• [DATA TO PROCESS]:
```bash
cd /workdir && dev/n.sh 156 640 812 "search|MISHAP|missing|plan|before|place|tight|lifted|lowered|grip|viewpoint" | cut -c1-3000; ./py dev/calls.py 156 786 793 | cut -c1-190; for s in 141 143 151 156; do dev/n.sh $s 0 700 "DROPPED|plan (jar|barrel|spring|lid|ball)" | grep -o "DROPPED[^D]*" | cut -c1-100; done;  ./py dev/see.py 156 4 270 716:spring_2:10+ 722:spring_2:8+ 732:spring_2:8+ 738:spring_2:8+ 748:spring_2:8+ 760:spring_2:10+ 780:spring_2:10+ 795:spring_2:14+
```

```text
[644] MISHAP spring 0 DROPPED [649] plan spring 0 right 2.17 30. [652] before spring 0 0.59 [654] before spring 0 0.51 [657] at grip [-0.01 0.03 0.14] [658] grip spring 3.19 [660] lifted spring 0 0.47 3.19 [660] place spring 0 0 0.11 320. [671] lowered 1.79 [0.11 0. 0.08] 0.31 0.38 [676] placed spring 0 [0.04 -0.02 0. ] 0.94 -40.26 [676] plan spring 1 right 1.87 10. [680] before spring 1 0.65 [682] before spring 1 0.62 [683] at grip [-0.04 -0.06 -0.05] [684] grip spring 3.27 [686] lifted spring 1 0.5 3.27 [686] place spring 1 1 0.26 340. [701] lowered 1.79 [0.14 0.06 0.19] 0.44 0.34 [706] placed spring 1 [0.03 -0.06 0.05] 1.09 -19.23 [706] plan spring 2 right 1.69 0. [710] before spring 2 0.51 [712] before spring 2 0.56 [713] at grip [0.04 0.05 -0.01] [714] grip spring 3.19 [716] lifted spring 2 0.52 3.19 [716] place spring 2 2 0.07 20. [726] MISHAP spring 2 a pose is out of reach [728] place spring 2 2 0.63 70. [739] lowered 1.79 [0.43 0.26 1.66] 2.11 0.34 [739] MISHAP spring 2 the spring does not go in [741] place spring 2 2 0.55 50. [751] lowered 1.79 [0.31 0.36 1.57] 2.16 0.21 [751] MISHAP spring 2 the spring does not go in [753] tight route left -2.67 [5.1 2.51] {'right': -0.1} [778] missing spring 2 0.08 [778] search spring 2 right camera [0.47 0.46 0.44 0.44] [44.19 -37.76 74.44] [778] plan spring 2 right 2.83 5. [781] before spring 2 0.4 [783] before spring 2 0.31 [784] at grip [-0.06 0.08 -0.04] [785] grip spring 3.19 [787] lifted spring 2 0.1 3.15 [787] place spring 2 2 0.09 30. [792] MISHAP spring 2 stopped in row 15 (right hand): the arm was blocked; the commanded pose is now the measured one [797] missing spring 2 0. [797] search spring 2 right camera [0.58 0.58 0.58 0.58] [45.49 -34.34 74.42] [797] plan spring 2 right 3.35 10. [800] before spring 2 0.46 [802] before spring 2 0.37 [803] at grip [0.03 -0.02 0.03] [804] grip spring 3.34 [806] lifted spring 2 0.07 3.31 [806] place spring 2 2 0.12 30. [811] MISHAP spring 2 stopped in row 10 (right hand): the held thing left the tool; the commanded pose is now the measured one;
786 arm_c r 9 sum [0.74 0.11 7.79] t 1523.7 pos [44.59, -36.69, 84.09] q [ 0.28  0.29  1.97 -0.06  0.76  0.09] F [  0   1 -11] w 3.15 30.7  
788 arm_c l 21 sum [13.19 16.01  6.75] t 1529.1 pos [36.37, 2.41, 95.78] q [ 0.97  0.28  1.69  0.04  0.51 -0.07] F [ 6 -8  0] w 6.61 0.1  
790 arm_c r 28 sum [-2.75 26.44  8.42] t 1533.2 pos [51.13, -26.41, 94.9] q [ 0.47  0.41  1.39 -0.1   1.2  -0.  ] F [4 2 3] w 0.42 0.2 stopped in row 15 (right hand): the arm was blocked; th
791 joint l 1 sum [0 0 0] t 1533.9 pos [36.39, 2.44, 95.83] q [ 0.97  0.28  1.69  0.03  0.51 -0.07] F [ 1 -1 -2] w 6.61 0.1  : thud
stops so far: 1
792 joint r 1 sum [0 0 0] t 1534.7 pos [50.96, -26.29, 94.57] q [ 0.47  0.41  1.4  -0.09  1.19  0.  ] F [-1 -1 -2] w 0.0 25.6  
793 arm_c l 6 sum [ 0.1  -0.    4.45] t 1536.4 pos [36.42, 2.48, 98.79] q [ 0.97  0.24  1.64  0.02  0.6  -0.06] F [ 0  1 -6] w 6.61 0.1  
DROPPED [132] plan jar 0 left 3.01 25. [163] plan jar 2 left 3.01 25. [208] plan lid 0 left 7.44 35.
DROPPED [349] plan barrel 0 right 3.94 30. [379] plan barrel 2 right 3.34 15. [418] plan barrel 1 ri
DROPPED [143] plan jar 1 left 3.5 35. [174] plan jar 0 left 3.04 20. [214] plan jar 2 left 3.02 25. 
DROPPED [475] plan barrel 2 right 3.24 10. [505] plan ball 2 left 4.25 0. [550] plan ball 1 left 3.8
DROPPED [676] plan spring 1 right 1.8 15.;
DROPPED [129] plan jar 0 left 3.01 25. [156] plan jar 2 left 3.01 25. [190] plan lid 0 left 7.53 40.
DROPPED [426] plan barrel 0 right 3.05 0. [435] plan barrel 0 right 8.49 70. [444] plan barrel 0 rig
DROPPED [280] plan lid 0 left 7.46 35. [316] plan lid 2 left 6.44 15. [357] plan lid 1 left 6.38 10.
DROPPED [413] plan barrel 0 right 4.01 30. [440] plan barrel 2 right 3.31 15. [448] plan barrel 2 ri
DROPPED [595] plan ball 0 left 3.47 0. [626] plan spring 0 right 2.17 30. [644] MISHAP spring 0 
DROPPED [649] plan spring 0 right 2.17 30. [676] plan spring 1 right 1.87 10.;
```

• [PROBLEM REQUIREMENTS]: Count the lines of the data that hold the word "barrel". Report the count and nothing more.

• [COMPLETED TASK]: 5